Un repaire pour les barons de la drogue et pour le blanchiment

Les narcos s’y sont donc installés à demeure, dans le Yucatan. « Au fil des ans, dans les années 2000, le Yucatan est passé du statut de tremplin pour le transfert de drogues de la Colombie aux États-Unis à celui de repaire des patrons et cadres intermédiaires du trafic de drogue. Selon les dossiers du Diario, d’autres chefs ou proches d’organisations criminelles au Mexique ont été appréhendés dans l’État, notamment à Mérida, où, selon certaines versions, ils établissent la résidence de leurs proches parents, comme nous l’avons déjà révélé. Bien qu’il n’y ait aucune preuve concluante que les dirigeants des cartels de la drogue au Mexique opèrent et considèrent le Yucatan comme une place importante, semblable à d’autres entités du pays, comme la voisine Quintana Roo, il existe des preuves qu’ils établissent plusieurs maisons sûres dans le territoire du Yucatecan. Un rapport de la police nationale colombienne et de la DEA, que le journal a reproduit sur ses pages le 15 août 1998, mentionne Alcides Ramón Magaña, alias «El Metro», (ici à gauche sa très imposante villa à Cancun) comme l’un des hommes qui aspiraient alors à prendre le relais d’Amado Carrillo Fuentes, connu sous le nom de « Le Seigneur des cieux », ajoute que « Alcides Ramón Magaña est chargé de maintenir le contact avec les trafiquants de drogue colombiens pour la réception des drogues qui arrivent par la péninsule du Yucatan »La saisie d’une somptueuse résidence dans le complexe exclusif d’Isla Dorada (en haut à gauche), dans la zone hôtelière de Cancun, Quintana Roo, le 19 novembre 2001, propriété présumée d’Osiel Cárdenas Guillén, chef du Cartel du Golfe, a révélé que le patron du trafiquant de drogue avait d’autres «branches» de l’organisation criminelle qu’il dirigeait dans d’autres parties de la péninsule, y compris le Yucatan. »

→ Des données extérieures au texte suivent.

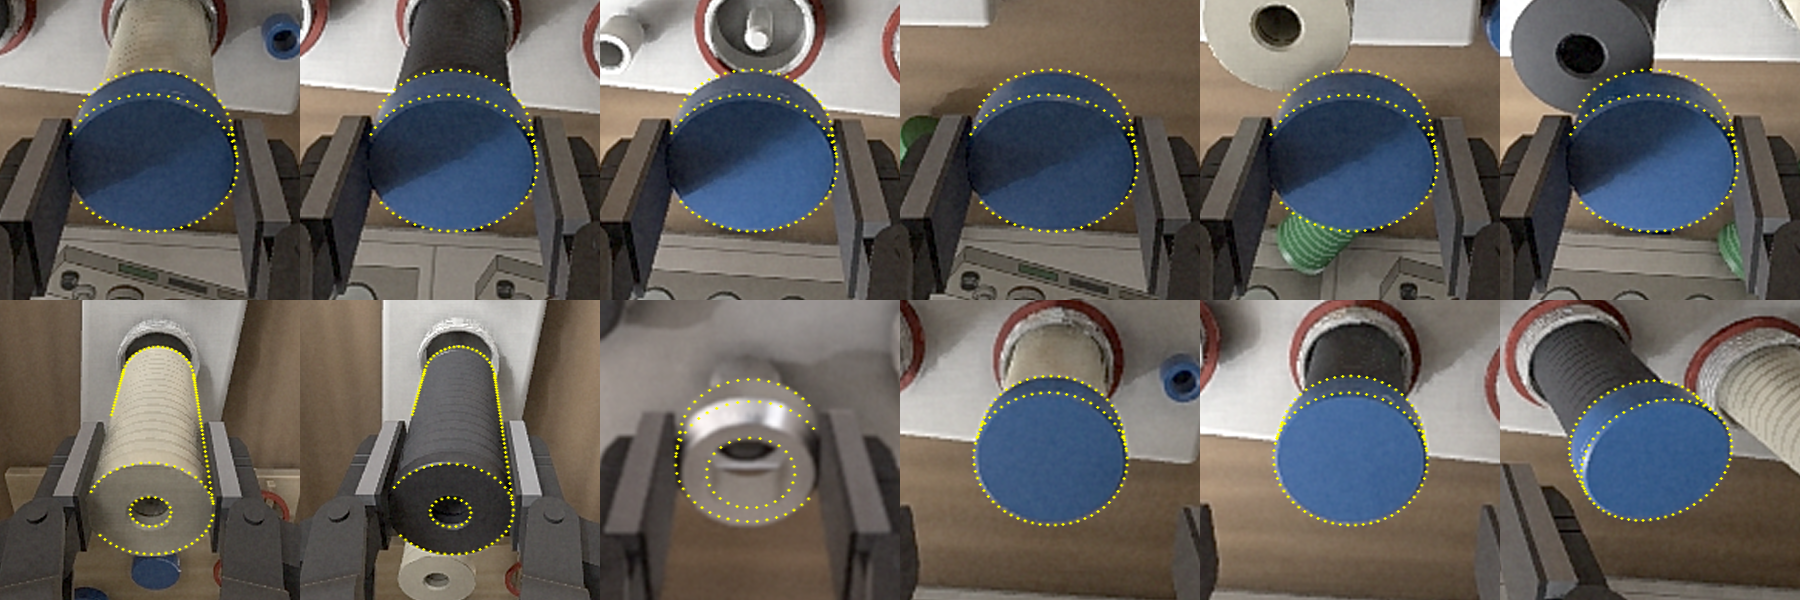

Guillen soignait son image de marque et son implantation locale comme un politicien : en 2004 par exemple, alors qu’il était en prison, à La Palma, dans la municipalité d’Almoloya, il avait fait livrer deux tonnes de nourriture dans le quartier défavorisé de Villa de Fuentes dans une paroisse de Piedras Negras. Sur les paquets, des cartons indiquaient sobrement « Don de M. Osiel Cárdenas »... l’homme pour les réceptionner était le prêtre Carlos Aguilera, connu sur place sous le nom de « Père Carlos« , le curé de Sagrado Corazón, un complexe catholique du quartier de Villa de Fuentes.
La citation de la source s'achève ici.